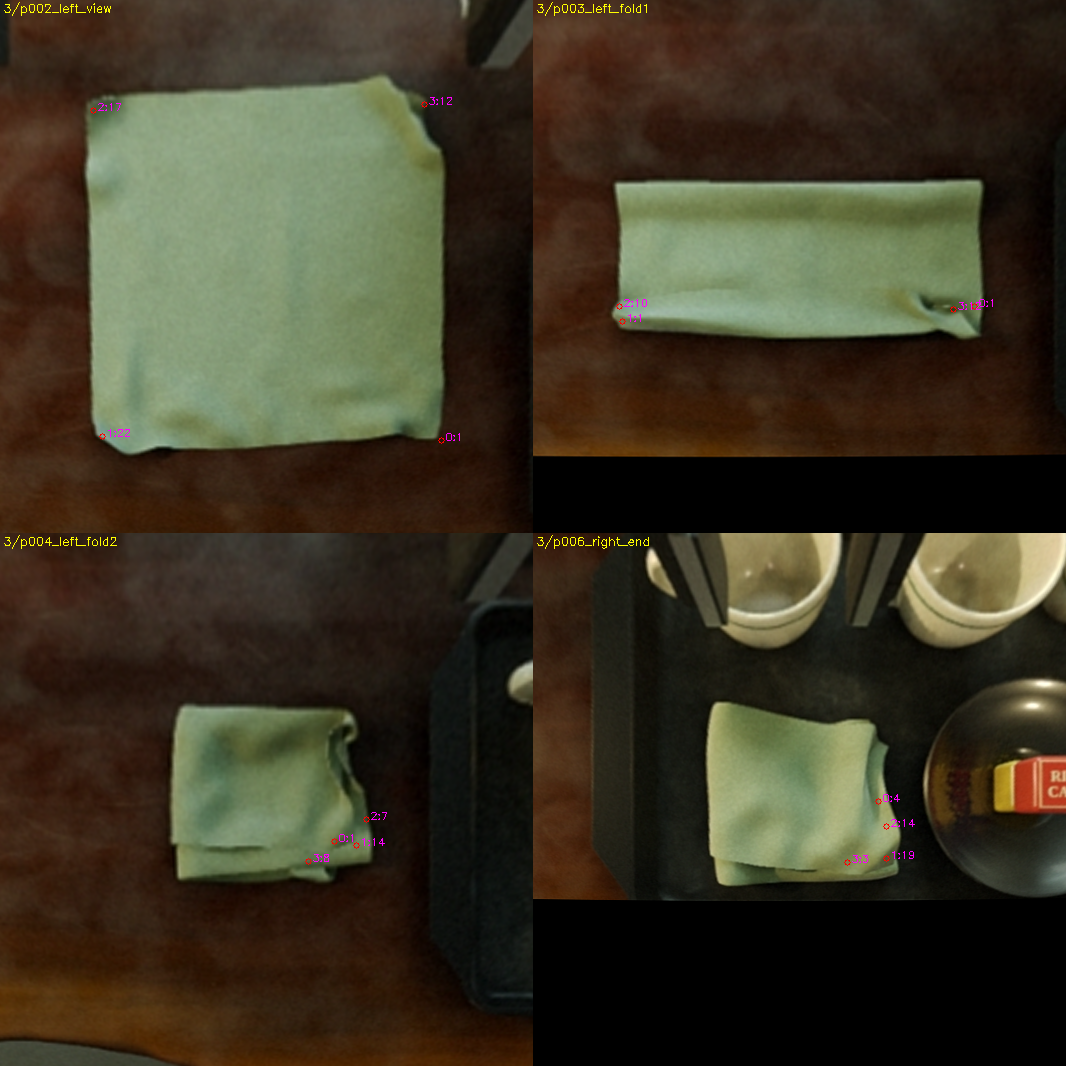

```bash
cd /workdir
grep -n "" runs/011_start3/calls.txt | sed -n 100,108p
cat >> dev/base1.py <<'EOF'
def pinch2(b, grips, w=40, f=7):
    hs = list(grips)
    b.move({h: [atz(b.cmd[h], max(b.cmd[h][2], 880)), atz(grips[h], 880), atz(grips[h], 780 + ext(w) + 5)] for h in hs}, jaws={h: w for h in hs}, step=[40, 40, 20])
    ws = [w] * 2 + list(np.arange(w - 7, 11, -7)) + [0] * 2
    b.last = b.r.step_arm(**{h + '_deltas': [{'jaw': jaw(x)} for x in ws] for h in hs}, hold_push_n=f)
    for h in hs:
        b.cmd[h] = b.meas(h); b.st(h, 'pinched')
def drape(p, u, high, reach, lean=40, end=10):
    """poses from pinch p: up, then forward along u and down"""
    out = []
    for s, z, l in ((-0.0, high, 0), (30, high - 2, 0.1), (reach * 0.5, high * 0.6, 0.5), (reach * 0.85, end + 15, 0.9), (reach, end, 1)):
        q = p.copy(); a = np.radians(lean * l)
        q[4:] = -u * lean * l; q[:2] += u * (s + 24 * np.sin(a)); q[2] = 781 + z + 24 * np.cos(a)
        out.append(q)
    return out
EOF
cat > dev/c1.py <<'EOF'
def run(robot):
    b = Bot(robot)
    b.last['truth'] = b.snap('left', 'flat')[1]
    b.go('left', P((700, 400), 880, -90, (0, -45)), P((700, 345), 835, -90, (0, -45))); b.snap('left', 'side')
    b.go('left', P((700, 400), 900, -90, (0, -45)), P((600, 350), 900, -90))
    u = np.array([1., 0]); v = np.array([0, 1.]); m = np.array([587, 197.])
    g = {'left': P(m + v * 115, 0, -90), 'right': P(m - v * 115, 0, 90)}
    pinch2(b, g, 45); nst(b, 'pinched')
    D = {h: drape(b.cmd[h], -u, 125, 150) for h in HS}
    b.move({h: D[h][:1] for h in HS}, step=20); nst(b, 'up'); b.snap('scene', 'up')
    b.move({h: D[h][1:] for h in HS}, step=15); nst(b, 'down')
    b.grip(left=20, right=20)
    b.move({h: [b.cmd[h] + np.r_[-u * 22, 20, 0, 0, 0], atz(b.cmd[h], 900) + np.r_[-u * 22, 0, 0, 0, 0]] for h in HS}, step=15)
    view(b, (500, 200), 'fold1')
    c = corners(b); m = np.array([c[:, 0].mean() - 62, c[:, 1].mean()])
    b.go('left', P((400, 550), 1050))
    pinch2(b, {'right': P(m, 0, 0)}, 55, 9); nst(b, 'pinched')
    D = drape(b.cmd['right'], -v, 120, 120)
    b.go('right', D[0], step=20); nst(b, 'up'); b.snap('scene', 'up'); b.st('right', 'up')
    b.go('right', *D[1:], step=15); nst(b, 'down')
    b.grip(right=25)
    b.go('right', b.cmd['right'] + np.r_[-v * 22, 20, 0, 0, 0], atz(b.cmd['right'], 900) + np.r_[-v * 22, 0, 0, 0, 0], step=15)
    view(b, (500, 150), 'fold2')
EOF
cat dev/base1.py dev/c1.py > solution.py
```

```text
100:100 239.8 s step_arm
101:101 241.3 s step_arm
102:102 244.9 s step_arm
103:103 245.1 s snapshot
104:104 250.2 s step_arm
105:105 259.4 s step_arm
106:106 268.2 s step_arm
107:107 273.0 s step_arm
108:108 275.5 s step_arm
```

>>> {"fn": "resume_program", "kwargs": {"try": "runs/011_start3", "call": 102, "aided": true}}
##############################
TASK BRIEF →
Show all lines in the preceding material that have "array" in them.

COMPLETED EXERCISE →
    u = np.array([1., 0]); v = np.array([0, 1.]); m = np.array([587, 197.])
    c = corners(b); m = np.array([c[:, 0].mean() - 62, c[:, 1].mean()])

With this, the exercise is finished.